May. 28th, 2003

muckefuck: (Default)
Dammit all to hell! Whatever I've come down with is just not going away. Yesterday morning, I thought my problem was 9/10ths simple exhaustion and nothing a day of sleep wouldn't solve. By the time I got to Monshu's, I realised there was more to it than that: shivers, borderline fever, loss of appetite. Most of the minor symptons have cleared up, but there is this very inflamed patch on my soft palate and every time I swallow, it's like being jabbed there by a fork. It made sleeping difficult because, try as I might, I could not get myself to drool onto the pillow rather than swallowing every few minutes and thereby waking myself up.

I'm not one to go to the doctor with my afflictions, because the response I get is almost always (1) you just have to ride it out or, worse, (2) overmedication (like industrial-strength muscle relaxant for back pain). There's no fever, so this isn't strep or something equally serious, but if it doesn't let up soon, I may take overmedication over near-constant pain.

I've got mixed feelings about being here. On the one hand, it's really sweet to see Monshu's nurturing side (which he's been known to deny he has) come to the fore. On the other, I know he can't sustain this level of solicitousness for long. Plus, I'm totally paranoid about infecting him. At first, we were relatively confident that it was only my exhausted state that made me vulnerable and, as well-rested as he is, he should have nothing to worry about. But beyond the fact that I wouldn't wish this on anyone I loved, this would not be a good week for him to be out. I'm taking precautions like washing my hands a lot, not touching food he'll be eating, not kissing him, etc. but it all somehow feels like whistling in the dark. Bugger.
muckefuck: (Default)
An hour ago, I was catching up on an episode of the X-flies (as Nuphy's daughter used to term it). At the bottom of the hour, the video feed was replaced by a silent still shot of a white-on-gray severe thunderstorm warning. Not five minutes earlier, Monshu called to say he was coming home and I told him, "Don't get wet!" I looked outside and saw golden light over the Loop, to the south, and masses of gray-black clouds everywhere else. I tried to go back to watching the show, but the warning kept reappearing every few minutes. They didn't even keep the audio running! How many times do they have to say "It's going to rain" when I can look out the fucking window and see that for myself? At least five times, apparently; after that, I'd missed so much exposition that there was little point in watching further.

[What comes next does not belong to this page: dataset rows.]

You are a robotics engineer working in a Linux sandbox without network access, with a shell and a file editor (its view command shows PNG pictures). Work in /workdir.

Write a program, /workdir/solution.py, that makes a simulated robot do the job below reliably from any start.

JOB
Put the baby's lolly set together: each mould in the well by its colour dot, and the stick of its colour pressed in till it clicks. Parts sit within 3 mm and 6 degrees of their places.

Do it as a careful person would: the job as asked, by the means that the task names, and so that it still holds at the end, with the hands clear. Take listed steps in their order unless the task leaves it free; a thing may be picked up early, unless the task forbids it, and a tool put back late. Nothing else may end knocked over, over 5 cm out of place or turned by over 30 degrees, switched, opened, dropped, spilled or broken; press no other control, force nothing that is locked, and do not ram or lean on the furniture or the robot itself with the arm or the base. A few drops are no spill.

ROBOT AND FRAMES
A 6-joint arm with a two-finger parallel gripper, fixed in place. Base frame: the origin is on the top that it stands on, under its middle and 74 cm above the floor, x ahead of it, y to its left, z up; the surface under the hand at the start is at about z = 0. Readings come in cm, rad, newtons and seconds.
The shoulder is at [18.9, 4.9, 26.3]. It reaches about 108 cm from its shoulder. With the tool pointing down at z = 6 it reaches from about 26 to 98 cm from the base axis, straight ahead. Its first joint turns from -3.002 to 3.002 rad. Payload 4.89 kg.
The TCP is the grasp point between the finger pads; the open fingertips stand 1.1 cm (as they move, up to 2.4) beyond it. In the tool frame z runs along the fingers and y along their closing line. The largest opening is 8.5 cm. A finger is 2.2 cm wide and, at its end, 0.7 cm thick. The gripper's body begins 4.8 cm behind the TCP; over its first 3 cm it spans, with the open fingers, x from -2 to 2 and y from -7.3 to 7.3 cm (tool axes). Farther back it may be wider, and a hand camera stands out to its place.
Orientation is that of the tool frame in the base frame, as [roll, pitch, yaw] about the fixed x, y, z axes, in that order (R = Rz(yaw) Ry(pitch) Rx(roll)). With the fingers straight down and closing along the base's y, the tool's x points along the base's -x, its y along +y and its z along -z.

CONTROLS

It was a while still before the clouds burst. Actually that's misleading; rain began to fall silently at first. About ten minutes ago, we had a single flash of lightning and a crack of thunder as loud as an explosion in the street, but there's only been a couple thunderclaps since then and the rain is already starting to let up. At its height, there were scattered among the rainfall huge white drops that looked like half-melted snowflakes. Normally, I'd be excited about watching a storm, but fitful sleep has left me out of it. Furthermore, I'm unaccountably anxious about Monshu getting home. Silly, I know--a brush with death like that experienced by [livejournal.com profile] vianegativa's boyfriends some weeks back is highly unlikely--but I will be so relieved to see the old White-Haired One cross the threshold.